The Capacity Market will soon be back in play after the European Commission approved it. Energy companies with agreements are looking forward to getting paid.
The market was suspended last year following a legal ruling by the European Court of Justice that the Commission did not conduct an in-depth investigation into aspects of compliance with State Aid rules.
The case was bought by Tempus Energy, which argued demand-side response was treated unfairly because it cannot currently bid for agreements longer than a year. New build generation can bid for 15-year agreements.
Announcing its decision, the Commission said it “did not find any evidence that the scheme would put demand response operators or any other capacity providers at a disadvantage with respect to their participation in the scheme”.
It also noted that the UK government has “committed to implementing certain improvements to the scheme for the future” with regards to minimum capacity entry thresholds, rules for new types of capacity and access to long-term contracts.
Beis agreed to look into the case for longer term contracts for DSR within the five-year review, but has yet to announce any changes.
Energy secretary Andrea Leadsom said the department “will shortly consult on arrangements for implementing these commitments”.
The reinstatement means energy companies will get the money withheld during the market’s suspension.
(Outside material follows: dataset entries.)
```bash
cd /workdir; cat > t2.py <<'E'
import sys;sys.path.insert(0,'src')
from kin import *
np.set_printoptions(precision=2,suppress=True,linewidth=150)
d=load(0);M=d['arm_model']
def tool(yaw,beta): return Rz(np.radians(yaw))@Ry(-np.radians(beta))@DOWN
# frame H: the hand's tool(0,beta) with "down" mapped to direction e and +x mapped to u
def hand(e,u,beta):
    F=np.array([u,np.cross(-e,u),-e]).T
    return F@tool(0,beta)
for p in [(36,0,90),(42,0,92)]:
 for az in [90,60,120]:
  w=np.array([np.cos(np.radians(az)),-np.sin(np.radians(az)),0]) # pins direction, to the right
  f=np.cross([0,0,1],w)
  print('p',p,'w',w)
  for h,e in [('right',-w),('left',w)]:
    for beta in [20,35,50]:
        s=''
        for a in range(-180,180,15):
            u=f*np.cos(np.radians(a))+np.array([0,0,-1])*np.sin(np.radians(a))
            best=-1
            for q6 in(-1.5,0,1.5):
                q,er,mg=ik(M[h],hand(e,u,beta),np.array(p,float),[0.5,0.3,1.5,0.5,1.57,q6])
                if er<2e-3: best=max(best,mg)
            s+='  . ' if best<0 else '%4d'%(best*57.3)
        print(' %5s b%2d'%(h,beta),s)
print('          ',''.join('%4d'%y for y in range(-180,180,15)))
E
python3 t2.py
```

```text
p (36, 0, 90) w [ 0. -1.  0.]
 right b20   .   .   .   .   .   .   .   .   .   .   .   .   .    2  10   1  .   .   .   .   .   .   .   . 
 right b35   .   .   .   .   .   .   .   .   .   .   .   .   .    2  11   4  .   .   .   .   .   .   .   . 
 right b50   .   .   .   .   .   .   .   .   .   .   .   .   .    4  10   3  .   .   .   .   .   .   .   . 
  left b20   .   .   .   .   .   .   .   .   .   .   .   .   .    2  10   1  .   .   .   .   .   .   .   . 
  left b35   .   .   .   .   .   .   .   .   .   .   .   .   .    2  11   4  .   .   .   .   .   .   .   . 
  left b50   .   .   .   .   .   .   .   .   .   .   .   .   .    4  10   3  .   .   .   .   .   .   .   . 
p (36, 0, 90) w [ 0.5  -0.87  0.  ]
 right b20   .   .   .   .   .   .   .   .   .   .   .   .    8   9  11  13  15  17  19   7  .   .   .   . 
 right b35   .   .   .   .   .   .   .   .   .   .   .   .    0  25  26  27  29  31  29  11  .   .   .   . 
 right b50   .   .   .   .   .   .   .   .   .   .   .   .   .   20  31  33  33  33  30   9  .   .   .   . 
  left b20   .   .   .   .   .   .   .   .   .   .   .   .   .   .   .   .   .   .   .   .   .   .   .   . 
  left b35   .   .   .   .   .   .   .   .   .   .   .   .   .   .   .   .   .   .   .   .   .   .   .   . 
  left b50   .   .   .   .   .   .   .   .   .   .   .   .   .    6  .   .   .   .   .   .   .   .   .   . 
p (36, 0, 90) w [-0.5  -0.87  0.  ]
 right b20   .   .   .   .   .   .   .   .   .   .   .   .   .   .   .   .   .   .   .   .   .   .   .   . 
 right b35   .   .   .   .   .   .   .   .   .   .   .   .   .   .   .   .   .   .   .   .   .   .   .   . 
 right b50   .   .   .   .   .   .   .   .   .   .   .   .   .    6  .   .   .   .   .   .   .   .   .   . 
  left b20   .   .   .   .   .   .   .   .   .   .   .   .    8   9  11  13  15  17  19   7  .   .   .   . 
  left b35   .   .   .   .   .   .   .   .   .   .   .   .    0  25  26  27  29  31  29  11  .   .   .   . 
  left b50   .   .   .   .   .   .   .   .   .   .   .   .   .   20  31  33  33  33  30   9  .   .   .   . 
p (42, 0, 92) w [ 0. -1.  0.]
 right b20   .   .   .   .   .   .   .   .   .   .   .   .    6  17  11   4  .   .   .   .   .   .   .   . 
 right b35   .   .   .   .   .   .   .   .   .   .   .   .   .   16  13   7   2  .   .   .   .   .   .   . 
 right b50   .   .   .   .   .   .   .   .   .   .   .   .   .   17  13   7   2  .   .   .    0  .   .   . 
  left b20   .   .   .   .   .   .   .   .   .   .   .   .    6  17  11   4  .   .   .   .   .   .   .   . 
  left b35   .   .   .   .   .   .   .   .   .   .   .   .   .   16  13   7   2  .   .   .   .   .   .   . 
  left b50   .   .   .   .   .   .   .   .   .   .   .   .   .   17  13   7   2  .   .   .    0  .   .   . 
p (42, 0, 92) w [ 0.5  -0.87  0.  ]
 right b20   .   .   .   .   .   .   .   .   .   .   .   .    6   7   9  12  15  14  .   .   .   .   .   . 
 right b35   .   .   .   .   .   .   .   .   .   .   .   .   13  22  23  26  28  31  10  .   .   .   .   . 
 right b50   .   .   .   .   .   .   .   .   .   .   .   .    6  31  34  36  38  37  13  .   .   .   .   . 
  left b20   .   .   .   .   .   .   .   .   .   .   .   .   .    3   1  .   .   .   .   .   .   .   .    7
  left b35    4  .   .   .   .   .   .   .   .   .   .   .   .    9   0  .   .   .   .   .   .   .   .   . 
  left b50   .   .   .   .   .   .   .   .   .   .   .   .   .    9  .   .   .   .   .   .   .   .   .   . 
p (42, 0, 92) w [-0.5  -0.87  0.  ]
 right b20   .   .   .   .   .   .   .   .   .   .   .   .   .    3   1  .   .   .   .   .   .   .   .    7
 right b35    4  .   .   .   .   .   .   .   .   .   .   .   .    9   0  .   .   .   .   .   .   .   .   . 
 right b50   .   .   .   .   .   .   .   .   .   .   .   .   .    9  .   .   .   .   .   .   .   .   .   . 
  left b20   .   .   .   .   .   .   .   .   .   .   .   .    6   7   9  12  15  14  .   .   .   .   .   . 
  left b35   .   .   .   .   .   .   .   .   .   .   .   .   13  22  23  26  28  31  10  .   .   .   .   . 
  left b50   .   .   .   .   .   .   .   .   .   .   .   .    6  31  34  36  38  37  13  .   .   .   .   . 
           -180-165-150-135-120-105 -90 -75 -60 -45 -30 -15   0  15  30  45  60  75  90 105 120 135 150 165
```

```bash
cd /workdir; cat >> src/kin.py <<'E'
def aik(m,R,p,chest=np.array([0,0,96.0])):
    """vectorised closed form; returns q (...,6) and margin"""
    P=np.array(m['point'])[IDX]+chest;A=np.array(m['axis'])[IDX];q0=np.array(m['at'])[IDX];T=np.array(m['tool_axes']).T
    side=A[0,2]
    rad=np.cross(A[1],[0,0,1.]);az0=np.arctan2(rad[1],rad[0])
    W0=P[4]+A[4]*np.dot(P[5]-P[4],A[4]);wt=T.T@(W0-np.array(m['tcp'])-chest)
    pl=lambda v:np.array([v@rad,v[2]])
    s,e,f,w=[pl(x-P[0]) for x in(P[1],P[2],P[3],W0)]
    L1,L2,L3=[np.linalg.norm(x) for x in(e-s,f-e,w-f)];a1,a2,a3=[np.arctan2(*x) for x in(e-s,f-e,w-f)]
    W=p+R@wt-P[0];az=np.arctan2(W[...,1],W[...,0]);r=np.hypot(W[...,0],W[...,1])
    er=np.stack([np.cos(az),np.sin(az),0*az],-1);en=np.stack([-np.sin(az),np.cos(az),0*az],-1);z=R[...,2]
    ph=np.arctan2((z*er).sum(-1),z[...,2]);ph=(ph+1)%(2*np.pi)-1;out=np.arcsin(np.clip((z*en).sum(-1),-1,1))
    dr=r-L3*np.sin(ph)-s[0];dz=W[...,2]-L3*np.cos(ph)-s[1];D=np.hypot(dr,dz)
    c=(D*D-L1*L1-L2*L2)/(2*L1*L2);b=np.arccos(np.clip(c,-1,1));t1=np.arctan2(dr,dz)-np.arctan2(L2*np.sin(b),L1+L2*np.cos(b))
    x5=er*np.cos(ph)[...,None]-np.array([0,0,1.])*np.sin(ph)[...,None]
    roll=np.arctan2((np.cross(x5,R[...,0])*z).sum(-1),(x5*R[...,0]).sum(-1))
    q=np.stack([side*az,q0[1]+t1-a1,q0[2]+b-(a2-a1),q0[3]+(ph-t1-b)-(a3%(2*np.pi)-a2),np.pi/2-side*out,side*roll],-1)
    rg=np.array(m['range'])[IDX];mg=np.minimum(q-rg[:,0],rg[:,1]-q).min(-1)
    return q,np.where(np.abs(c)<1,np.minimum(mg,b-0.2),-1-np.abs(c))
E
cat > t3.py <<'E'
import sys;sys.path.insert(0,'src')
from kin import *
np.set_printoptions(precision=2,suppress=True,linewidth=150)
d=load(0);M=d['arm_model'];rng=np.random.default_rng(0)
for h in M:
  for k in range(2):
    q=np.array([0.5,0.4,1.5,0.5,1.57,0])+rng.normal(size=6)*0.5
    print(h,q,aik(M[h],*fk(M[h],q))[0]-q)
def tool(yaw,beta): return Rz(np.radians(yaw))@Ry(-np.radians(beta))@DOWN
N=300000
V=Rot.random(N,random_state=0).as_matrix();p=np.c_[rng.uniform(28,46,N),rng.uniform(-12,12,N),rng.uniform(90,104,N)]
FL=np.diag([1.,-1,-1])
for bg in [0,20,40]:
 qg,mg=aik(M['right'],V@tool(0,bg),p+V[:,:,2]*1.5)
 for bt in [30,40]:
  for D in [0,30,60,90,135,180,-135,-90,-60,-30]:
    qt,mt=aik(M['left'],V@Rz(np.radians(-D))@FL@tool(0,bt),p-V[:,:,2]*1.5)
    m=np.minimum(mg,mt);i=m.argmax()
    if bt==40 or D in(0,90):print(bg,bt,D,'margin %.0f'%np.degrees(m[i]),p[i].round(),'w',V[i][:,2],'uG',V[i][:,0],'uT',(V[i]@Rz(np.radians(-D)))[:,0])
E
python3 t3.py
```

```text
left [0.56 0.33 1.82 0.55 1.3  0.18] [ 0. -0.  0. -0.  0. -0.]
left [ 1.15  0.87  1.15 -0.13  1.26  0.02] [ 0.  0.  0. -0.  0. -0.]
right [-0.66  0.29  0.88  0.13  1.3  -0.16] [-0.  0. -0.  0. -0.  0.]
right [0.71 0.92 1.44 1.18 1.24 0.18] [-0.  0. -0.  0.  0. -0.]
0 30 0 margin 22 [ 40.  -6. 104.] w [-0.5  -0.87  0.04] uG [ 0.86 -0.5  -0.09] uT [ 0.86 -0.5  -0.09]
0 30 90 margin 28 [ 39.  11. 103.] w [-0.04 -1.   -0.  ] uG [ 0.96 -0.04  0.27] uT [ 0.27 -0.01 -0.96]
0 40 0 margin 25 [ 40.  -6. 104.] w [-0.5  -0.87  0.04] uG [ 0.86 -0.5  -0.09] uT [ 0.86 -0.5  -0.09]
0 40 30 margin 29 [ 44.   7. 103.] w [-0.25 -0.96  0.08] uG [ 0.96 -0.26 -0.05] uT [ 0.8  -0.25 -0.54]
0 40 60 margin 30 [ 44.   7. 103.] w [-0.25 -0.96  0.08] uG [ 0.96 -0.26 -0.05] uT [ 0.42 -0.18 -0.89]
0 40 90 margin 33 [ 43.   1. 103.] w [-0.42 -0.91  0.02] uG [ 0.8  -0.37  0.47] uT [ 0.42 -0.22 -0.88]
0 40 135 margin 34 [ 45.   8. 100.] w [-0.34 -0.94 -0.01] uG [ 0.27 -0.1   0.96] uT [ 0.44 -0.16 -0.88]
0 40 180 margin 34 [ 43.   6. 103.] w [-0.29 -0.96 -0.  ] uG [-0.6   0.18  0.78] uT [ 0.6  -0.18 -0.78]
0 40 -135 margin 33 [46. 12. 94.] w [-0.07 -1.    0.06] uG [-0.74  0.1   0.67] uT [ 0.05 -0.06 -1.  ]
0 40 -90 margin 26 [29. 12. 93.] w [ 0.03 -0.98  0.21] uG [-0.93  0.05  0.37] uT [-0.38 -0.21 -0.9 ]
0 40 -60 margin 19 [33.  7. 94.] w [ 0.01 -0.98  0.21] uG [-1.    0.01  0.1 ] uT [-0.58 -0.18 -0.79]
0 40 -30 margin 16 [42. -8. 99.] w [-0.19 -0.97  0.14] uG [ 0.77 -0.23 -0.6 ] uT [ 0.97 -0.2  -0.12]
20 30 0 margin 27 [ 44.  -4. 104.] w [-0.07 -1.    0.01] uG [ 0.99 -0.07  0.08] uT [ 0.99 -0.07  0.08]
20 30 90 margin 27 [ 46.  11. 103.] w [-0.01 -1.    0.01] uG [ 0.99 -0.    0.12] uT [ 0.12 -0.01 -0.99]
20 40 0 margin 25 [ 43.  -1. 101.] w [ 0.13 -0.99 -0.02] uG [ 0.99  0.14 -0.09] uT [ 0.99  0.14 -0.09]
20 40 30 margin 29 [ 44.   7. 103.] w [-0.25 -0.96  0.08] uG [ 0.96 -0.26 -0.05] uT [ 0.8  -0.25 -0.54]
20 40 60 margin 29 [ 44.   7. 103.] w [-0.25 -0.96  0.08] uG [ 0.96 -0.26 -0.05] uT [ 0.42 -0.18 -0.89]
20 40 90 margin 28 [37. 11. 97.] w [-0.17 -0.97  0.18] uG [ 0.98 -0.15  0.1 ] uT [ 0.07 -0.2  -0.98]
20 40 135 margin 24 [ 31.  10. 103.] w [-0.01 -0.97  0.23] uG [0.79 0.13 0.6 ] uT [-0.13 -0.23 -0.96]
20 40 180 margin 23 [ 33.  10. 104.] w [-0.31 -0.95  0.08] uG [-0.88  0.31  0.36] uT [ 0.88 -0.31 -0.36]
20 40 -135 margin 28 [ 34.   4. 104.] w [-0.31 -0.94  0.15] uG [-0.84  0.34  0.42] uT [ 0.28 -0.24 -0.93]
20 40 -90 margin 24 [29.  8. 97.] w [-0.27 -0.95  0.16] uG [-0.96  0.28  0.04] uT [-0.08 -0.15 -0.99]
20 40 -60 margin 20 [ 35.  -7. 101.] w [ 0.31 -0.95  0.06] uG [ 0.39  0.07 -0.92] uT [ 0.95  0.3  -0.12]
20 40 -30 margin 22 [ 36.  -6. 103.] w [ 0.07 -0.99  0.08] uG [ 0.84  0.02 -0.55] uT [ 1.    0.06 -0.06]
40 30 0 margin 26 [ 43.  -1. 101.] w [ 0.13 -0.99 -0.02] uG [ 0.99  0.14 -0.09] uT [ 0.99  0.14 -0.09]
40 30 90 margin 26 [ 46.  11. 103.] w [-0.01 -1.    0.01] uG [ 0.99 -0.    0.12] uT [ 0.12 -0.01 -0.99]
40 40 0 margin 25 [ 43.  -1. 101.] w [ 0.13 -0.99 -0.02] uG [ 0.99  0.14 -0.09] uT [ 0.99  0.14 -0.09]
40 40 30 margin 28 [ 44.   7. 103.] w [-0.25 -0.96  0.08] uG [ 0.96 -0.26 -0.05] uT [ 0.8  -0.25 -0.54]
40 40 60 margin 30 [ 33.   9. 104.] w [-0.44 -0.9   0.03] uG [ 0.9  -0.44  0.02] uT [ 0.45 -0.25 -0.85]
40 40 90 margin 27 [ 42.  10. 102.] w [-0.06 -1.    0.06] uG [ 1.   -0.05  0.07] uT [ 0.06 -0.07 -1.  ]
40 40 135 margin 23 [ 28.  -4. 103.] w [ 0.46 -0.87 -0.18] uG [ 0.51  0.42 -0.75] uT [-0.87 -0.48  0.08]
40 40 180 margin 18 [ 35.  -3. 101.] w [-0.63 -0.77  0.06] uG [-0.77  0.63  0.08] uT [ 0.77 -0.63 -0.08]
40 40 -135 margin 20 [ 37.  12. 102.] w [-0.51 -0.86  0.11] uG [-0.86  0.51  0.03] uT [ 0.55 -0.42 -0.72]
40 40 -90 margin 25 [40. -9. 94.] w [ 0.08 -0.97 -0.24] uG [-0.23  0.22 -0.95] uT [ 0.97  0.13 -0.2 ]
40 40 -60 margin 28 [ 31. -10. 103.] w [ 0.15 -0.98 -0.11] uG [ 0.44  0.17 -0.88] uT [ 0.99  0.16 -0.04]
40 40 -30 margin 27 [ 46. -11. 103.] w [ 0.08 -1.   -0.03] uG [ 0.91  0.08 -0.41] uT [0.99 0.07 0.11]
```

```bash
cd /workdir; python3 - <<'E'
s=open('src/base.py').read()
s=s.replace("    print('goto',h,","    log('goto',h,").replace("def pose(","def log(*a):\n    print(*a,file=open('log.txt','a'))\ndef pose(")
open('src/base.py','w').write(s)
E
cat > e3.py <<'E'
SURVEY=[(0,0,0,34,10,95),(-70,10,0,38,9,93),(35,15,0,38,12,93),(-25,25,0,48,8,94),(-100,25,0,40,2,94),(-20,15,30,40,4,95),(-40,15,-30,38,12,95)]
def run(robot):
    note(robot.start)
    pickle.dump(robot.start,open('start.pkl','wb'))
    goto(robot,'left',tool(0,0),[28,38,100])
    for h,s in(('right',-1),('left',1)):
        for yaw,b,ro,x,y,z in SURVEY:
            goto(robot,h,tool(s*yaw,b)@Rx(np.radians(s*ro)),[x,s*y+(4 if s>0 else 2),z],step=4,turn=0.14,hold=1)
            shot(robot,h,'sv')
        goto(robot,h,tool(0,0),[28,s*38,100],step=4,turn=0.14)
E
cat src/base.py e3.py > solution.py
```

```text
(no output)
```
That represents around a £1bn for last winter.
Meanwhile the provisional agreements awarded in July are now rubber stamped, and the three auctions scheduled for early next year are set to proceed.
It also means Tempus Energy’s bid to enforce the November judgement via a Judicial Review set to commence next month is now dead.
Meanwhile energy suppliers that have not paid the Capacity Market charge while it was suspended will have to pay up, which may prove a challenge for those already to struggling to pay levies.